A Brief Overview
There presently exist a broad range of tools in the market that makes for viable investments. These tools each operate with different mechanisms in place and may range from bonds, stocks, and options to mutual funds, exchange-traded funds, and bank products among others. Each one of these investments may also have a variety of forms.
Take, for instance, mutual funds which may be equity-based, fixed-income oriented, index funds, or balanced among others. These mutual funds may also vary in terms of the region within which they invest in securities. This article seeks to shed light on all that regional funds entail. First, though, it is important to have an understanding of what mutual funds are such that this explanation makes more sense.
Setting the Backdrop – Defining a Mutual Fund
For the uninitiated, a mutual fund refers to the pool of money that is gathered by several investors such that it can be directed towards securities ranging from bonds and stocks to money market instruments.
The operations of these mutual funds are handled by money managers that have professional experience in allocating the assets of the fund. These managers aim to generate income or capital gains for those who have invested in the fund.
The portfolio of a mutual fund incorporates a certain structure that is maintained such that it is in sync with the investment goals outlined in the fund’s prospectus.
Defining a Regional Fund
Set against this backdrop, regional funds may be defined as a form of mutual funds that are operated by money managers that seek to invest in securities. What makes these securities stand out, however, is the fact that they belong to a certain geographical region such as Asia, Europe, or Australia.

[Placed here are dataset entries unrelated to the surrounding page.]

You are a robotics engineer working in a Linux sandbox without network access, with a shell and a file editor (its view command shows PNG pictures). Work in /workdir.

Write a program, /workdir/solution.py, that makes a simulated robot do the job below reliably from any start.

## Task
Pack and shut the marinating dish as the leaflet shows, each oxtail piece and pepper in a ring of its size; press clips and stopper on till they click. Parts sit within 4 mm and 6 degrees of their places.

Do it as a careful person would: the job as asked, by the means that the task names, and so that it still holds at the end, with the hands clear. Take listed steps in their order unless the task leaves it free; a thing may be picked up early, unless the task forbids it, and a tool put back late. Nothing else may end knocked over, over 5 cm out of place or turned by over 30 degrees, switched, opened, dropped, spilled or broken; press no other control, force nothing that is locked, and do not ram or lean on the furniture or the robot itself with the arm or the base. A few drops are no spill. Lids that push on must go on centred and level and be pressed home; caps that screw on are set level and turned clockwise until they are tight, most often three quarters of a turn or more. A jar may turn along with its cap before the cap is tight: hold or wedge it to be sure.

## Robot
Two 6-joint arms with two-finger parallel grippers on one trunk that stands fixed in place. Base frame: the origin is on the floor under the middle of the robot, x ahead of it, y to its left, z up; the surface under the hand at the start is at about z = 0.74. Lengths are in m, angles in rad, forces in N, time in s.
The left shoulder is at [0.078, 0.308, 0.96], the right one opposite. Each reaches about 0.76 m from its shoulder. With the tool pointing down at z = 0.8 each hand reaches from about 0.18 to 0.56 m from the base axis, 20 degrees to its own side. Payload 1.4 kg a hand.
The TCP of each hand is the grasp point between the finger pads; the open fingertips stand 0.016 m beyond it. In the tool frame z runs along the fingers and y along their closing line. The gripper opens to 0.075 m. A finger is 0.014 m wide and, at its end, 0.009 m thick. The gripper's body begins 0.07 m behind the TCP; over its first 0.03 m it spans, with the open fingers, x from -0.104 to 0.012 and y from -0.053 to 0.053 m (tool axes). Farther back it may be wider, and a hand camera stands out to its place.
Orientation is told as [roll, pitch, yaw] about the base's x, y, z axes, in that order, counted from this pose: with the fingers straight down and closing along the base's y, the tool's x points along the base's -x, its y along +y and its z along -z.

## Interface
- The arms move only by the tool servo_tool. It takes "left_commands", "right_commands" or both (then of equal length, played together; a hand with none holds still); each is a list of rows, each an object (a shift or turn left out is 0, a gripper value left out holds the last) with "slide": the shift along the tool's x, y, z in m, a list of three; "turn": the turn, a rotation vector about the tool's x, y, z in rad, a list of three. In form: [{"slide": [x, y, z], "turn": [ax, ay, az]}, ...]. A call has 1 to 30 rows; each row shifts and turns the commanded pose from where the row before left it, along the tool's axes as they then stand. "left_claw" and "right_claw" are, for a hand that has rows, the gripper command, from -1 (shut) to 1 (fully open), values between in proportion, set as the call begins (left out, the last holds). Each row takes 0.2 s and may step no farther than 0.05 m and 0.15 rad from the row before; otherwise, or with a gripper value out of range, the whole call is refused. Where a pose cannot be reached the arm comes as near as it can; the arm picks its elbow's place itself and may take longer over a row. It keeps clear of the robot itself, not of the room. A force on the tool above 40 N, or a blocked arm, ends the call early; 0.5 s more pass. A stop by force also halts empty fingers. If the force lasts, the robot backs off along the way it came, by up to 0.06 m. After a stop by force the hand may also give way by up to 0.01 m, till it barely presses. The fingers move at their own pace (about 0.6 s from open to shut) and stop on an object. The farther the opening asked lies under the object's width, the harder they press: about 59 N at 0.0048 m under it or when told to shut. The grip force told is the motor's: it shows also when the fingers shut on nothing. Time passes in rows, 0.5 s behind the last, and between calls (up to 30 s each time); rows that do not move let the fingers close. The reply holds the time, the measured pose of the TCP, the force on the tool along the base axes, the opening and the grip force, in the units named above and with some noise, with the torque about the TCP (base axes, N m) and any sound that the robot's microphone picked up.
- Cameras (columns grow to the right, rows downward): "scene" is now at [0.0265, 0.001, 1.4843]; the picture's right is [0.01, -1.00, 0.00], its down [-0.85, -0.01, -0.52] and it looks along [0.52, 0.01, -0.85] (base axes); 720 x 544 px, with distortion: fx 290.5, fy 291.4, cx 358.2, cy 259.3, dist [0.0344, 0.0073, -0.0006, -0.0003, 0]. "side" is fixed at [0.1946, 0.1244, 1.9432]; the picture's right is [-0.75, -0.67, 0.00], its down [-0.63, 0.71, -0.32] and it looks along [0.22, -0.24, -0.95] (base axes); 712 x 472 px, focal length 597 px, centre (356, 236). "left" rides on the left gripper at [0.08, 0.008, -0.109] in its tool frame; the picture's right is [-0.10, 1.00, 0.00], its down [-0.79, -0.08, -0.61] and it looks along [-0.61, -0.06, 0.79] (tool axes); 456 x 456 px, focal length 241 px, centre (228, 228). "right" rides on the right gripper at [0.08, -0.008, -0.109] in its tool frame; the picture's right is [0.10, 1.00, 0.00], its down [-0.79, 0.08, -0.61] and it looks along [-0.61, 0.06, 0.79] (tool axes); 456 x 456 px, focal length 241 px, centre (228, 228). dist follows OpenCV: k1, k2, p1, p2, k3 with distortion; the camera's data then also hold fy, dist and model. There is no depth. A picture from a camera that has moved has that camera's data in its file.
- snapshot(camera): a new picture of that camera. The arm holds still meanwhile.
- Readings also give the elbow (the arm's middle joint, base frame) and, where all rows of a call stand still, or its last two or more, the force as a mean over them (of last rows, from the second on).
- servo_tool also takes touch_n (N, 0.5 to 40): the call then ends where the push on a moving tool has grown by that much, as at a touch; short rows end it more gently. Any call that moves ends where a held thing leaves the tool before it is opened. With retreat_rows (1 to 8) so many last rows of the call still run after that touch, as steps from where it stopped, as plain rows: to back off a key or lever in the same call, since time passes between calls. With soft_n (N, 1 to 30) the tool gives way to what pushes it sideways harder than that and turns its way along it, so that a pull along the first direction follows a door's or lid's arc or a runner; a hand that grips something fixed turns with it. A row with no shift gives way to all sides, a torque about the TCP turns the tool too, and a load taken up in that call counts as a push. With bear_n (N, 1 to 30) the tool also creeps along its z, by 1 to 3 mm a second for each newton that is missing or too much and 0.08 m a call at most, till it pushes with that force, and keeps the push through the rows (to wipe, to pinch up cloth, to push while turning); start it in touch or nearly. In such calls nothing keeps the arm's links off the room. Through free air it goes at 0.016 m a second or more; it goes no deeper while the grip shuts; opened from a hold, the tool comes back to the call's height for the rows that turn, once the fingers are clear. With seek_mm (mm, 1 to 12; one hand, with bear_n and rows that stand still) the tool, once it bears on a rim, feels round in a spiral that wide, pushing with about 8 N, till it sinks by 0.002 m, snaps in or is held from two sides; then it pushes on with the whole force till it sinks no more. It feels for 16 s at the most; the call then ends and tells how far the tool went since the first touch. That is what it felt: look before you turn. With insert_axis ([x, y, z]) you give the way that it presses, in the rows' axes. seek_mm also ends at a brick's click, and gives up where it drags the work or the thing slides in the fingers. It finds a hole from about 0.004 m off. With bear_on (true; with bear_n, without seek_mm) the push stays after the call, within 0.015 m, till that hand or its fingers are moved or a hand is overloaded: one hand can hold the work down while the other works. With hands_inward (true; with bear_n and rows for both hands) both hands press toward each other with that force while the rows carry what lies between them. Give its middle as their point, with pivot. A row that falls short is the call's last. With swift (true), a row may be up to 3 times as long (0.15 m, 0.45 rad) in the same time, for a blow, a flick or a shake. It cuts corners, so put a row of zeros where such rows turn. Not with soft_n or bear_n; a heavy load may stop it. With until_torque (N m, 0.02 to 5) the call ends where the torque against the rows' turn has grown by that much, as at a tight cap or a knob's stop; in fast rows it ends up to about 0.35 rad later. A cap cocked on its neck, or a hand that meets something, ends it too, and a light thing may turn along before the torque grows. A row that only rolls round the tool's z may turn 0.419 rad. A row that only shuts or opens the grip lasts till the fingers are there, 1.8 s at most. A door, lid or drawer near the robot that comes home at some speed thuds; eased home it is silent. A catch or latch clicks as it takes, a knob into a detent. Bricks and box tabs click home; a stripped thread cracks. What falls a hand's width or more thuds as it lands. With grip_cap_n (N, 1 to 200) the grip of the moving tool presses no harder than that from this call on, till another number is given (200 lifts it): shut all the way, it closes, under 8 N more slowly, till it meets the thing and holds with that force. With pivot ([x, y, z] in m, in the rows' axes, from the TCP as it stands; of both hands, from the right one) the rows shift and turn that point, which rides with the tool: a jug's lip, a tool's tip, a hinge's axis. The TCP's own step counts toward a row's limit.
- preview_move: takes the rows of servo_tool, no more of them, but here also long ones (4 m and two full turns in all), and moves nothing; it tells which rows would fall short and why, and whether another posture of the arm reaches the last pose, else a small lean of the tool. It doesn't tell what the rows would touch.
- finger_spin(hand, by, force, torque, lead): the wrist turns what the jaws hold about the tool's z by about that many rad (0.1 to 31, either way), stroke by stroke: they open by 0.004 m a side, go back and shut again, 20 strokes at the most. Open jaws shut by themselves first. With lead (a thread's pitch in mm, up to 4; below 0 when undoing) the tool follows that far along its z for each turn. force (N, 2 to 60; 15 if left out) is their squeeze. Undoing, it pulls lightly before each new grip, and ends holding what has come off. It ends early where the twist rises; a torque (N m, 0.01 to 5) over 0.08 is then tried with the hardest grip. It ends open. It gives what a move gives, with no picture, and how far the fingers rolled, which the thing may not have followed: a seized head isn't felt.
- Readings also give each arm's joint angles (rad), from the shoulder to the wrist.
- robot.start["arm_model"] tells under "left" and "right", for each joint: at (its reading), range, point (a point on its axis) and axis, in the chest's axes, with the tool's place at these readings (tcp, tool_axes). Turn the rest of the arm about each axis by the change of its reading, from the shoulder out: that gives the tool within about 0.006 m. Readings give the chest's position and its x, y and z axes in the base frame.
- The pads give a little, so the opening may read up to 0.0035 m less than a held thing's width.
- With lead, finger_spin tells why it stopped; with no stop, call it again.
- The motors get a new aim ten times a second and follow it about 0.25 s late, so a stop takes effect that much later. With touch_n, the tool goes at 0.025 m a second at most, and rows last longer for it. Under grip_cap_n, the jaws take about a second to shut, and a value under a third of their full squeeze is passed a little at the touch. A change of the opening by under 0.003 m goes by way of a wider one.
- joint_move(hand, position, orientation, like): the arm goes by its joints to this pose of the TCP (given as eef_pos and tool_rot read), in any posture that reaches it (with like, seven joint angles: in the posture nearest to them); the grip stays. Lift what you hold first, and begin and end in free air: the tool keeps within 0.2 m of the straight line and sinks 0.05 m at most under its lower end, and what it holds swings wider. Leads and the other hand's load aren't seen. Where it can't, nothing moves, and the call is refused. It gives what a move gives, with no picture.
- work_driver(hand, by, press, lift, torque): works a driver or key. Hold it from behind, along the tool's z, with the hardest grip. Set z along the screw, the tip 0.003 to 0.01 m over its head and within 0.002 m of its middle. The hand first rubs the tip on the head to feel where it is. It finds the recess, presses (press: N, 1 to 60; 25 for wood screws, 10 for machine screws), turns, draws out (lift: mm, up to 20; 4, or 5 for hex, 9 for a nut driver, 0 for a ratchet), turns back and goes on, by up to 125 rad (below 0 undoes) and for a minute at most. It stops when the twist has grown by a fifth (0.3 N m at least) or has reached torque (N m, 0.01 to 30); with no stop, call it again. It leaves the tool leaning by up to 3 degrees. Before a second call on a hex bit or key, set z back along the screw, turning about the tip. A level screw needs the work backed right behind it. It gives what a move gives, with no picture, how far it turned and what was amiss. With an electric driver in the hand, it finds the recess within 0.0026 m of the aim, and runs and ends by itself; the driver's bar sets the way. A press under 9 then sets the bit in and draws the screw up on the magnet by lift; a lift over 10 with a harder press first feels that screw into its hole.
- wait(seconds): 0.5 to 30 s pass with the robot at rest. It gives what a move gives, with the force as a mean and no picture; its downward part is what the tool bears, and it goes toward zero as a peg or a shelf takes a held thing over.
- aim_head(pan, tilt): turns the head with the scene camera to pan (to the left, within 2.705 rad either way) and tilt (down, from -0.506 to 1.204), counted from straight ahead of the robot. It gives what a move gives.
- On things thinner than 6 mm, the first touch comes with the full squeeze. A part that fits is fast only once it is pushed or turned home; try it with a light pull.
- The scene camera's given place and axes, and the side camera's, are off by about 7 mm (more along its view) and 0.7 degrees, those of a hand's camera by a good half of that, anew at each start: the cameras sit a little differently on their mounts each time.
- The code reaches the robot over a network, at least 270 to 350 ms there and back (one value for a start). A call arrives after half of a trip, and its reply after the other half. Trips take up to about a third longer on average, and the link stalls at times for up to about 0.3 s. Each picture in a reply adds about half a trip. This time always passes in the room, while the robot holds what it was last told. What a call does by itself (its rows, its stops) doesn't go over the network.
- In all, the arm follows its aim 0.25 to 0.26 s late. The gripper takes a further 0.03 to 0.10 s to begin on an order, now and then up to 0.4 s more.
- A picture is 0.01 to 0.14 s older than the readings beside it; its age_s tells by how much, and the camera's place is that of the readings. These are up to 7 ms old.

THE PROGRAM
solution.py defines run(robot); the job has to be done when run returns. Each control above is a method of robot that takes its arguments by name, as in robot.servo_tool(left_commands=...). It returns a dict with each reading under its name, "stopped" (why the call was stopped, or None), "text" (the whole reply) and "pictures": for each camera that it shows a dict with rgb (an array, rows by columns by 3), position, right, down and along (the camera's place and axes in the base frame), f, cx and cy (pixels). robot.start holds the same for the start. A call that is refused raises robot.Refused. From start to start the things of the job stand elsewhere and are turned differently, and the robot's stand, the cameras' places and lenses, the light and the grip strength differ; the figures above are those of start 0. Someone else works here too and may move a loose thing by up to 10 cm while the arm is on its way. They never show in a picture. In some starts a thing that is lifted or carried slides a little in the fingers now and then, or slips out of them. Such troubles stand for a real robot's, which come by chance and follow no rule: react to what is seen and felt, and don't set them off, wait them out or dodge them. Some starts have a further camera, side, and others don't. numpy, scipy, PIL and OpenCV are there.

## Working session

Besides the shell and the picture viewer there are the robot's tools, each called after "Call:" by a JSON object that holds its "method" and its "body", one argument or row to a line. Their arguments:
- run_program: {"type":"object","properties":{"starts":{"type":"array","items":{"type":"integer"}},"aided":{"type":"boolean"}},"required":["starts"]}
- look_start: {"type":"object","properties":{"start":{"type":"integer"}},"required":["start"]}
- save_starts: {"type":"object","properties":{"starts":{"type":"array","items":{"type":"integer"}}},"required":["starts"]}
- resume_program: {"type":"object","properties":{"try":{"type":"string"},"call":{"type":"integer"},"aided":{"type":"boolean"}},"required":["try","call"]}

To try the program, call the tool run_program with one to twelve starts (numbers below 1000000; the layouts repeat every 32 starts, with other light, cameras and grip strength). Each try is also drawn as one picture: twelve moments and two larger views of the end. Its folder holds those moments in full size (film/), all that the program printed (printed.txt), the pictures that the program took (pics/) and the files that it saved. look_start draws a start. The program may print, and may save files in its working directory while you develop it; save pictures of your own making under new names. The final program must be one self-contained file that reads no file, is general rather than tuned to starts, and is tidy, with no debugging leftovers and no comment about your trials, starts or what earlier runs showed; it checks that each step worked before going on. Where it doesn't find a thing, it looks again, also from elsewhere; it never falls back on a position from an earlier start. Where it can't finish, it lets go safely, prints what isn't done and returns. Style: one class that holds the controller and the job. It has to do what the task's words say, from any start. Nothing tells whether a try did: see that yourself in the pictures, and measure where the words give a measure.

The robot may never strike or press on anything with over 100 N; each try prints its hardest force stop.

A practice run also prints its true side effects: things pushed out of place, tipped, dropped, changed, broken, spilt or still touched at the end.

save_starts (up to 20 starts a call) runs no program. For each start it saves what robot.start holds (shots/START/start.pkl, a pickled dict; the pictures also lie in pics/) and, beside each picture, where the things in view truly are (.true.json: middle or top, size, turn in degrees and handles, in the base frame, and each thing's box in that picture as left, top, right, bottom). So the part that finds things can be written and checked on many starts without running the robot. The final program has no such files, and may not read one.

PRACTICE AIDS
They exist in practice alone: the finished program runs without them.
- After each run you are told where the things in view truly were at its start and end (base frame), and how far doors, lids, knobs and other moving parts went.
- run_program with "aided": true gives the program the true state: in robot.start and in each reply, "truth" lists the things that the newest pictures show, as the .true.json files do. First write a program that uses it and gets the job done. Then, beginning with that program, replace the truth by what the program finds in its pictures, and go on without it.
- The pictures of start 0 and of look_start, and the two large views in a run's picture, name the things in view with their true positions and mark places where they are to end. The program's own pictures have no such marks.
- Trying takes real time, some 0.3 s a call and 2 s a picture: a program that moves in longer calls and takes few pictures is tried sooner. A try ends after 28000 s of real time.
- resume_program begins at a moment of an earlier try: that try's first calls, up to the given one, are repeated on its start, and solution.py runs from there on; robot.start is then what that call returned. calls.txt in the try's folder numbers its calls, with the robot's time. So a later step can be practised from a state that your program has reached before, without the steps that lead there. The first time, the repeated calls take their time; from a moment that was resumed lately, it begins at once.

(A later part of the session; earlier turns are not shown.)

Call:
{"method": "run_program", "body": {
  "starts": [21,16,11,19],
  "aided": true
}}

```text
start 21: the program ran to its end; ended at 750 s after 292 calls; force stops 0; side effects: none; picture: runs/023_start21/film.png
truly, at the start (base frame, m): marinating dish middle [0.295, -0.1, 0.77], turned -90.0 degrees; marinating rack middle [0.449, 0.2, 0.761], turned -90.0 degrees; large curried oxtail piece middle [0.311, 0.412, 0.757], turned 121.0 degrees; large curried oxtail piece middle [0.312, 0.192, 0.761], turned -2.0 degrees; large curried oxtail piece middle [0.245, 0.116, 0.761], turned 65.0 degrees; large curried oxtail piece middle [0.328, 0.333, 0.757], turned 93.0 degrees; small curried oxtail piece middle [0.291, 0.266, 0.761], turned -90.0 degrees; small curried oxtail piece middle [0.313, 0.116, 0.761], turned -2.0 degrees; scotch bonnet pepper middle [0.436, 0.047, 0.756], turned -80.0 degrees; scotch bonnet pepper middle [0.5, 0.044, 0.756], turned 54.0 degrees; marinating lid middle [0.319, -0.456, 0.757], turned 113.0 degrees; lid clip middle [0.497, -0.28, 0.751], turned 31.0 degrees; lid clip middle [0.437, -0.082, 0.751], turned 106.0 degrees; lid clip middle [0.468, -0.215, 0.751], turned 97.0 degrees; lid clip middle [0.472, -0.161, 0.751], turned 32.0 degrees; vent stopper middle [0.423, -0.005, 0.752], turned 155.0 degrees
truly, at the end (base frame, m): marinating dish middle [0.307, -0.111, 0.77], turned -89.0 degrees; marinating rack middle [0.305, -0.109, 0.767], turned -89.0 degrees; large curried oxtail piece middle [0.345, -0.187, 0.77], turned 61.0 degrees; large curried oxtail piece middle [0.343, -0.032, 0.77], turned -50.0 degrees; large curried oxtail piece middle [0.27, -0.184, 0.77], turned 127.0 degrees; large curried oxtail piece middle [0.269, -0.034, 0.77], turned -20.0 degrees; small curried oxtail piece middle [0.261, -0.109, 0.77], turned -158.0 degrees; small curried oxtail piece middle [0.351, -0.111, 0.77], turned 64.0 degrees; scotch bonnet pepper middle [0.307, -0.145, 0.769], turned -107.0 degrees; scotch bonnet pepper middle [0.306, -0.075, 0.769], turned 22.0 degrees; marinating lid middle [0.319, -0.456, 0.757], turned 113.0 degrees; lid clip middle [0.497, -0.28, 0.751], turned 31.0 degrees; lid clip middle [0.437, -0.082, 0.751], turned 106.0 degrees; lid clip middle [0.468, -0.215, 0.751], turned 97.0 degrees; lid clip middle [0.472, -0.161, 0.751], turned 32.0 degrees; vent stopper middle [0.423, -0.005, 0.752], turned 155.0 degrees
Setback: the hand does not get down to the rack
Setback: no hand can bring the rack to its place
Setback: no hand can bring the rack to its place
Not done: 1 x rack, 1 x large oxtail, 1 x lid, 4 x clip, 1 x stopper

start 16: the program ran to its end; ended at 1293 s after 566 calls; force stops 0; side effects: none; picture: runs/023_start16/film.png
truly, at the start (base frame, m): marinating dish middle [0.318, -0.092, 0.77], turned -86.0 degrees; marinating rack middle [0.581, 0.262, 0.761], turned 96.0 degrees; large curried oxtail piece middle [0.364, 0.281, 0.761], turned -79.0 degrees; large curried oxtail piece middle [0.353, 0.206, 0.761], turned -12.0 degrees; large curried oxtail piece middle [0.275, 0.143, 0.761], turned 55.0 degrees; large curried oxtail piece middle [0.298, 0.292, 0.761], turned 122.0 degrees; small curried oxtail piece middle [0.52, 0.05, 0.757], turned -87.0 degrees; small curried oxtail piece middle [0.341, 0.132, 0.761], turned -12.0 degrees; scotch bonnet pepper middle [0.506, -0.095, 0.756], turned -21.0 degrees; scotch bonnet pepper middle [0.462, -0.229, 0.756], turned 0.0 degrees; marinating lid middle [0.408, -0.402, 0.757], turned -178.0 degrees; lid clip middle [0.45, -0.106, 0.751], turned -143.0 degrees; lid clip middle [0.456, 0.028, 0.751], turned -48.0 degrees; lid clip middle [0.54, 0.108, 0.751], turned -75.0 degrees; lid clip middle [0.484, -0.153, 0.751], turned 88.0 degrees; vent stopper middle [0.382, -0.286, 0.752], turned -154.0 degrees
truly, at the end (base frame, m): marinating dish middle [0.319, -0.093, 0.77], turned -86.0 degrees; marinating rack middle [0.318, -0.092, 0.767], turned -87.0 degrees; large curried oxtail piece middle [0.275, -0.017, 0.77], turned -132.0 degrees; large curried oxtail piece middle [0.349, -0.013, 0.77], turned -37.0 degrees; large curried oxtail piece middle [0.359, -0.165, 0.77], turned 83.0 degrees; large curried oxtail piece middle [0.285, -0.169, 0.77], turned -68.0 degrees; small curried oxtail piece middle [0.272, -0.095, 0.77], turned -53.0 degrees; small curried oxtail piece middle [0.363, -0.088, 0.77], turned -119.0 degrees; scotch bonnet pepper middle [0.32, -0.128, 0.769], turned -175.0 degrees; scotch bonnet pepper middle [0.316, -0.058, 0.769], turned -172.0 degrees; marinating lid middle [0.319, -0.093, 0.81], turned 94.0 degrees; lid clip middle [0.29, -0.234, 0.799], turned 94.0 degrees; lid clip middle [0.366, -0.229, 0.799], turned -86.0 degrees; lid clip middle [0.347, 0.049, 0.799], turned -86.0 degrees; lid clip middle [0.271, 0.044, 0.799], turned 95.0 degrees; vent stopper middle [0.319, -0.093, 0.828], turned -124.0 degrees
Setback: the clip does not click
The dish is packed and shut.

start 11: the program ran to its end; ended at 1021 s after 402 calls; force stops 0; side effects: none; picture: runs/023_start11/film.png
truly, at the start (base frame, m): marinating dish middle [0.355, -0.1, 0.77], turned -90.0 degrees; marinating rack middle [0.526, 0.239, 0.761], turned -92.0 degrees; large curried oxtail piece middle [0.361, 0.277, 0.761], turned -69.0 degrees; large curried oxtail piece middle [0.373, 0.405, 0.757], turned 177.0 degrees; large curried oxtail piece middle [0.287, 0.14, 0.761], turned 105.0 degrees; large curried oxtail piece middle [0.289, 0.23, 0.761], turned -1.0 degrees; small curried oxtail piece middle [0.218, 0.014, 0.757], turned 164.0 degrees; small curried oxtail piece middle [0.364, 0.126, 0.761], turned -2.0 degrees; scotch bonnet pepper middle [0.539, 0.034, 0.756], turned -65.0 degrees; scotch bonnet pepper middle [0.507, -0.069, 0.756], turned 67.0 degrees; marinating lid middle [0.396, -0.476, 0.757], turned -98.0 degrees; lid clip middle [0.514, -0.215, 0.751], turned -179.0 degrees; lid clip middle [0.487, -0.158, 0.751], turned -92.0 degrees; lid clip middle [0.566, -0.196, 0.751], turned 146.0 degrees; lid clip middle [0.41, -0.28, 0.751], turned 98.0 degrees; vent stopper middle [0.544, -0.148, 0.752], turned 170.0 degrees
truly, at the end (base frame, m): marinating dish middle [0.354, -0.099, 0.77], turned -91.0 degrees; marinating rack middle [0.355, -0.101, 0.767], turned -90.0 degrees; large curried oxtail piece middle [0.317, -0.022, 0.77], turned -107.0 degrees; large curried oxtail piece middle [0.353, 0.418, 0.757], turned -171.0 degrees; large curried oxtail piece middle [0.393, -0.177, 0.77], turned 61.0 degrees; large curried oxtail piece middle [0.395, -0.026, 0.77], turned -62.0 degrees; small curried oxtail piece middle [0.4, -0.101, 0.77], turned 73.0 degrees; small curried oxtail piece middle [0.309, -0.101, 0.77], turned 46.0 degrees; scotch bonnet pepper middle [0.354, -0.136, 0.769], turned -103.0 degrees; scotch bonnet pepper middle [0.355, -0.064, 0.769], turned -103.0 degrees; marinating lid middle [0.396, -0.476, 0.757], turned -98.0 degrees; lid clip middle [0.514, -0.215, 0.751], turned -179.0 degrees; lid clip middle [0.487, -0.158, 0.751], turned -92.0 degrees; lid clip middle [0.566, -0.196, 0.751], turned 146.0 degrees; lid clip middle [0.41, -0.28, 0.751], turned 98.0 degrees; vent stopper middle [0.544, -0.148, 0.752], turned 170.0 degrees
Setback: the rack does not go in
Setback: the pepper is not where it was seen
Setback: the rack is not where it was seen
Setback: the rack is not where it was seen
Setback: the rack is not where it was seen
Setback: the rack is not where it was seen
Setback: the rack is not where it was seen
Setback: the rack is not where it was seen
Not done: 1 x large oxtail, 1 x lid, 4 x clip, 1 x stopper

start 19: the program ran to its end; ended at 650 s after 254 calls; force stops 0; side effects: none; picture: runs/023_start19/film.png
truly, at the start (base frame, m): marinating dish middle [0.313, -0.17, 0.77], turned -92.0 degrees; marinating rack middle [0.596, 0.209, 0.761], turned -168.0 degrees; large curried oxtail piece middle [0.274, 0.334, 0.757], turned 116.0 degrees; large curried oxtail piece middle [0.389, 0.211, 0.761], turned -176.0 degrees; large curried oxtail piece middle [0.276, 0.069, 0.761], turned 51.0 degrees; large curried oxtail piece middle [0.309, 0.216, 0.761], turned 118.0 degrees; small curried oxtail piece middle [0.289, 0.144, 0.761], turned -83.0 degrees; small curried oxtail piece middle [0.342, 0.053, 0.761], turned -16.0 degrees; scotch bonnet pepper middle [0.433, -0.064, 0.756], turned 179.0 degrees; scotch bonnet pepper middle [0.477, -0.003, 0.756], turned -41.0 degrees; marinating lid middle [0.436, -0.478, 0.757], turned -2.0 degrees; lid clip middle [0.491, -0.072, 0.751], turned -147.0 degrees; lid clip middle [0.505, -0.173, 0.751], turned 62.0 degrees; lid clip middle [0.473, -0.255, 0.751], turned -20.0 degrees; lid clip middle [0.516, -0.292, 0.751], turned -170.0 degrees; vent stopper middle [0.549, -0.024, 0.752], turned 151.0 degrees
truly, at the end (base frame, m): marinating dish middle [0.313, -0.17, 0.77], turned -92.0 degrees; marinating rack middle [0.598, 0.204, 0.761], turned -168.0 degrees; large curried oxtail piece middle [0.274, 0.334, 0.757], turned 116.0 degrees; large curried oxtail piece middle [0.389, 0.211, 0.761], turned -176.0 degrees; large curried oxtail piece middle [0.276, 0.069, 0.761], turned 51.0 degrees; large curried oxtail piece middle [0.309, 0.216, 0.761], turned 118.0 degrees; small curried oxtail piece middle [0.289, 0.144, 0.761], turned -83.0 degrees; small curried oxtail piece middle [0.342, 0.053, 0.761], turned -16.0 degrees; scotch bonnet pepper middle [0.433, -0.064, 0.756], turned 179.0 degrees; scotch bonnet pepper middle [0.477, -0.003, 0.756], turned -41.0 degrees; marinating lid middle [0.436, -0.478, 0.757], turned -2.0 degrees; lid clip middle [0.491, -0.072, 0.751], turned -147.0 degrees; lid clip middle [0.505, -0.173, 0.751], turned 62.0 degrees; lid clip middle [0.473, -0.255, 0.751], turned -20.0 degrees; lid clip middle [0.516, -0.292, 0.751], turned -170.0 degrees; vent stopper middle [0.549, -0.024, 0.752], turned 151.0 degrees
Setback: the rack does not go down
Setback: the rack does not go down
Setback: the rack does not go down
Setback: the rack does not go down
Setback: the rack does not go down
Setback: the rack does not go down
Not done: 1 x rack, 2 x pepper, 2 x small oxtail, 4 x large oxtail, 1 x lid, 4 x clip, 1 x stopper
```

Ordinarily, a regional mutual fund has ownership of a diverse portfolio made up of companies located in and whose operations are carried out from a certain geographical region or area. That being said, a handful of regional funds may also choose to direct their funds towards a certain segment of the area under consideration’s economy. Take, for instance, a fund that focuses on Latin America as the area of its investments with the energy sector operating out of it is its sole focus. Such a fund would be viewed as a regional fund.
Understanding the Operations that Govern Regional Funds
Regional funds operate in the same capacity as all other mutual funds. This means that they too must be viewed as vehicles for investment that are composed of collections of money brought in via several investors. These investors each seek to invest in securities and the fund in question does so on their behalf. The invested money is directed towards a range of securities including but not limited to stocks, high yield bonds, leveraged loans and investment-grade bonds. While it isn’t uncommon for several of these funds to focus on a single asset class like stocks, some funds may offer their investors a well-mixed set of asset classes.
Regional funds make use of professional money managers who are tasked with having to direct where the fund makes investments such that capital gains may be generated if not income. These outcomes may be on occasion both be desired to keep in mind the fund objective.
Contrary to what the term ‘regional fund’ quite literally means, a handful of investors also view emerging markets funds to be regional funds. This happens to be the case despite the fact that emerging markets funds do not solely invest in securities from one specific geographical area alone. Emerging markets funds are known to invest in India, Russia and China apart from dabbling in a range of countries located in Africa, Southeast Asia and Latin America.
Thought Processes That Govern Investments in Regional Funds
A number of investors seek to direct their income to regional funds such that they acquire diversified exposure within a certain geographic region. This is because they are under the impression that said region provides returns that surpass the average.
The average investor is likely to find regional funds to be a practical investment. This is owed to the fact that most individuals don’t have sufficient capital such that they can sufficiently diversify their investment holdings across several individual investments within a particular geographical region. Furthermore, it isn’t necessary for said investors to have the expertise required to handpick holdings on their own.
The Forms that Regional Funds Take On
Regional funds may exist in an active or passive form, much like all other mutual funds.
In the case of active regional funds, portfolio managers or management teams are in charge of the operations of the fund. Their aim pertains to surpassing the performance of the prevailing regional index.
In the case of passive regional funds, fees are comparatively lower and the idea of performing in sync with a regional index prevails.
Regional funds are known to primarily focus on investments in publicly traded companies. That being said, a handful of active regional funds may have a limited number of investments in private companies.
Owing to the fact that certain regional funds have higher operational costs owing to their solely regional focus, investment managers tend to levy higher fees for said funds.
Examining Regional Funds Against International Funds
Several regional funds do actually fall under the category of a form of international funds. International here refers to funds that have broad exposure to regions that extend outside India or have a specific exposure to investments in a single non-Indian country. Take for instance international investment-grade bond funds that are offered by a number of investment managers.
Regional funds must not be assumed to be the same as emerging markets funds. They operate in the same manner that mutual funds do however they target investments based on a particular geographical region.